First I'll focus on your cinematography. The most noticable thing for me was all the unnecessary dead space you had around your subjects. In the shots of the guy at the computer, half of the frame is consumed by the wall and ceiling above his head. Bring the camera down and pull in tighter to show only what your really need to in order to establish what's important in the shot. The shot of the other guy also could have been a little tighter (although I liked how he was offset from the center of the frame). Also, some variation in shot types would have improved this film. A wide establishing shot can be helpful at the beginning of a scene to give the viewer some understanding of the environment and where the characters are in relation to each other. Your shots between the characters seemed off balance from one another, and they didn't ever change. Have a wider cut-away shot (like you had in your other film) would have tied things together a little better I think. Even changing how close you are to each character's face each time you cut to them can be a big improvement. Play around with different types of shots, and then pick the ones you like the best when you go to edit. Lighting is also an issue here. The shot of the guy by the door was extremely dark. He blended in with the background and you could barely make out his face, much less facial expressions. Some simple lighting, even with natural light from windows or other light from lamps in the room, would have greatly improved this movie. The editing was fairly good on this one, you had good timing (especially when you showed the guy looking at the porn website).


The Ex

I thought that this short had a better "look" to it than your other short, but there were perhaps some bigger errors in it than in the first. The first thing I noticed was your repeated breaking of the most basic rule of cinematography: The eye line. Whenever you shoot over-the-shoulder dialogue between two people, there is a simple rule you have to follow to make your shots look consistent. If your two characters are facing each other, draw an invisible line between their eyes. Now, when you film them, never move the camera across that line. So if you film over Person A's right shoulder, film over Person B's left shoulder when you film the reverse shot. If you shoot like this, each character will remain on one side of the frame when you cut back and forth between your two shots. Hope I was clear enough with this, because it's VERY important. Whenever this rule is broken, it screams "amateur". Also, make sure your OTS shots match each other. I noticed that in your shots that faced the darker-skinned actor, the camera was pointed slightly off to the left, whereas in the reverse shot, the shot was balanced with each character near the edge of the frame. Try to keep both shots looking equal to one another in terms of composition. In terms of lighting, it was 100 times better than your other short, but I think most of that just comes with a well-lit room. Editing-wise, there were a couple of things I noticed. You jumped very quickly between different shots. Don't be afraid to let a shot linger a little. Even if you can't see the face of the character who is talking, it's easier on the eyes and the audience still knows who is talking. I liked the occasional cut away to the wide shot showing both characters, though, but again... just less frequent. Another editing recommendation: when you cut back and forth between speakers in your OTS dialogue shots, wait until the person starts speaking before you cut to them. It connects the shots a little better and gives the entire sequence a nice flow.

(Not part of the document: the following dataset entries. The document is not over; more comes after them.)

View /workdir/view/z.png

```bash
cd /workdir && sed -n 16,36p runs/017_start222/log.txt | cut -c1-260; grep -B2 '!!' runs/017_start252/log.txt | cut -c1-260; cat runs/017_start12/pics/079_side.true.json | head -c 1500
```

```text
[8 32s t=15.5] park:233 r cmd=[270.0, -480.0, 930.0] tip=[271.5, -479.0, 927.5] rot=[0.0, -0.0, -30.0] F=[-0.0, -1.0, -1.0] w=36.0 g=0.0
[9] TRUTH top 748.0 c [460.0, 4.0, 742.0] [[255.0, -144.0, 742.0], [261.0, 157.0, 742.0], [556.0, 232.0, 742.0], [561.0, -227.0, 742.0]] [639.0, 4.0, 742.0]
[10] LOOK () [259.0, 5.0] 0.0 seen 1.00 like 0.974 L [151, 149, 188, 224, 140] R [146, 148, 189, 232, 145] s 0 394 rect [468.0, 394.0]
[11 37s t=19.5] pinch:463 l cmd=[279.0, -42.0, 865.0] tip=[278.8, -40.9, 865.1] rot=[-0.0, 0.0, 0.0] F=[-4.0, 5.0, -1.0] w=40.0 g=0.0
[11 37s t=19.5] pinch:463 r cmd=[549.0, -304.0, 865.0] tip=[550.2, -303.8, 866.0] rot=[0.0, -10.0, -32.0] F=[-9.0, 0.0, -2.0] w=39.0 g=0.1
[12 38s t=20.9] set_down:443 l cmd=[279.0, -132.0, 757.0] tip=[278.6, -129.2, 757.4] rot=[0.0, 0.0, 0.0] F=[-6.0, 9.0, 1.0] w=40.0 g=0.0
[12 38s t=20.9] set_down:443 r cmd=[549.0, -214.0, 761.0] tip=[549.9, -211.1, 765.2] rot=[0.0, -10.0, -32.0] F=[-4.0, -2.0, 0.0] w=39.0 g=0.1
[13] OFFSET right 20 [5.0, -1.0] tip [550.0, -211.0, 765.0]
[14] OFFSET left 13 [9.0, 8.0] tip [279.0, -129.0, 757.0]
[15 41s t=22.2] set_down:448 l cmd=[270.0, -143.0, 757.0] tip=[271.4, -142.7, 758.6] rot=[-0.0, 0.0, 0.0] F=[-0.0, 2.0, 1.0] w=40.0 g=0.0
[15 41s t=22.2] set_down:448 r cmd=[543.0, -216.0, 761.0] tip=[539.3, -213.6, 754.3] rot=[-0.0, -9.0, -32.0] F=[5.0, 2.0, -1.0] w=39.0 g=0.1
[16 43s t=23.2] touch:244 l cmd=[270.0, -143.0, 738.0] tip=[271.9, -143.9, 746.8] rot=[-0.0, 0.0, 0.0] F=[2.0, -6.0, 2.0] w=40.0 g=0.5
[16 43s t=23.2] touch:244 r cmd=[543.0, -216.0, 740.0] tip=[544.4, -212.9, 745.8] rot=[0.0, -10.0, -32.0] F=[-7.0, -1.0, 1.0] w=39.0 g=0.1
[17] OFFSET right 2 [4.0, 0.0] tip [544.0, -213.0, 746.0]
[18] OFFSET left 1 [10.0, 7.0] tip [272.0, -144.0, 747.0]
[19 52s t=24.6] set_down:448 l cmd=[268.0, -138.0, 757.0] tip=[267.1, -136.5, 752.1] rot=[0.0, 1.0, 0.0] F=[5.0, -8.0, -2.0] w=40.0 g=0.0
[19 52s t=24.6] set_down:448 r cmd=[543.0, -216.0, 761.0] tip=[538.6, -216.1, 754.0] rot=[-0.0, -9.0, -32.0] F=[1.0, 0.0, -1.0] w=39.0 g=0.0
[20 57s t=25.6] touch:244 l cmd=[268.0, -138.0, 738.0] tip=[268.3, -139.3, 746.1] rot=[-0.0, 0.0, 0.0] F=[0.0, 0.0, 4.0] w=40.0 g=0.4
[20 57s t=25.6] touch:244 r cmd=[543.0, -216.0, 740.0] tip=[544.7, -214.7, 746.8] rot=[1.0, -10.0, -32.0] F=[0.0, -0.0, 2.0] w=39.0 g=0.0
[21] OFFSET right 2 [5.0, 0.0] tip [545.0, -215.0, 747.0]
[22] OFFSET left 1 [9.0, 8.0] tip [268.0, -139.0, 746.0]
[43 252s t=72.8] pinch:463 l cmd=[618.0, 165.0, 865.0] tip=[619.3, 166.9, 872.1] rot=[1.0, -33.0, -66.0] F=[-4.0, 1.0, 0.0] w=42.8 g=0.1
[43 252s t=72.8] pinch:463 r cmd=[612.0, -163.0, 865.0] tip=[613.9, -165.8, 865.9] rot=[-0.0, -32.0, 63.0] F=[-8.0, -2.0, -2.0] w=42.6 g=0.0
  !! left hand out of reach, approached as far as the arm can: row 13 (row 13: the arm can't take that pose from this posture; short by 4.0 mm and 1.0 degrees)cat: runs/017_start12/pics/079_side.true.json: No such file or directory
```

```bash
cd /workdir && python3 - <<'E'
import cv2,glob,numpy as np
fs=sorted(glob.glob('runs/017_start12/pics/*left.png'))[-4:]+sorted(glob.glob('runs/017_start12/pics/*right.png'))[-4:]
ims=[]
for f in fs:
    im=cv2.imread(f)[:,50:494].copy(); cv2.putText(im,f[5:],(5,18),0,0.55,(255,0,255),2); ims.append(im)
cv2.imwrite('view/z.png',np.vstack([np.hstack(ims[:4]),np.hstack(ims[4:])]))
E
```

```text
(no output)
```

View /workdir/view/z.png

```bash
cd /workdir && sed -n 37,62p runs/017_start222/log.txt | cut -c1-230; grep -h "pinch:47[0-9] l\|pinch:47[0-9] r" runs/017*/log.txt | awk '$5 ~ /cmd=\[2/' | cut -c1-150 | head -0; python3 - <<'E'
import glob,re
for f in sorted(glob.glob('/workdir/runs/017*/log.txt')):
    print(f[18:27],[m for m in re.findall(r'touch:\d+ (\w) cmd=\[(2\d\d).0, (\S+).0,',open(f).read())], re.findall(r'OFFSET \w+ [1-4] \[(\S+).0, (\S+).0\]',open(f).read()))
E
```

Obviously you were just using the camera microphone for both of these shorts, so your audio quality is obviously very limited. The room noise changes between cuts, and as you get farther away from your subjects, it's harder to hear what they are saying, but there isn't a whole lot you can do about that until you can get better equipment to record with.

Overall, not a bad start, but you definitely have a lot of learning to do before you can start making some great films. But hey, everyone's gotta start somewhere, and it's good that you're getting out there and making films. It's the only way you're going to learn. Good job, and I hope I wasn't too harsh.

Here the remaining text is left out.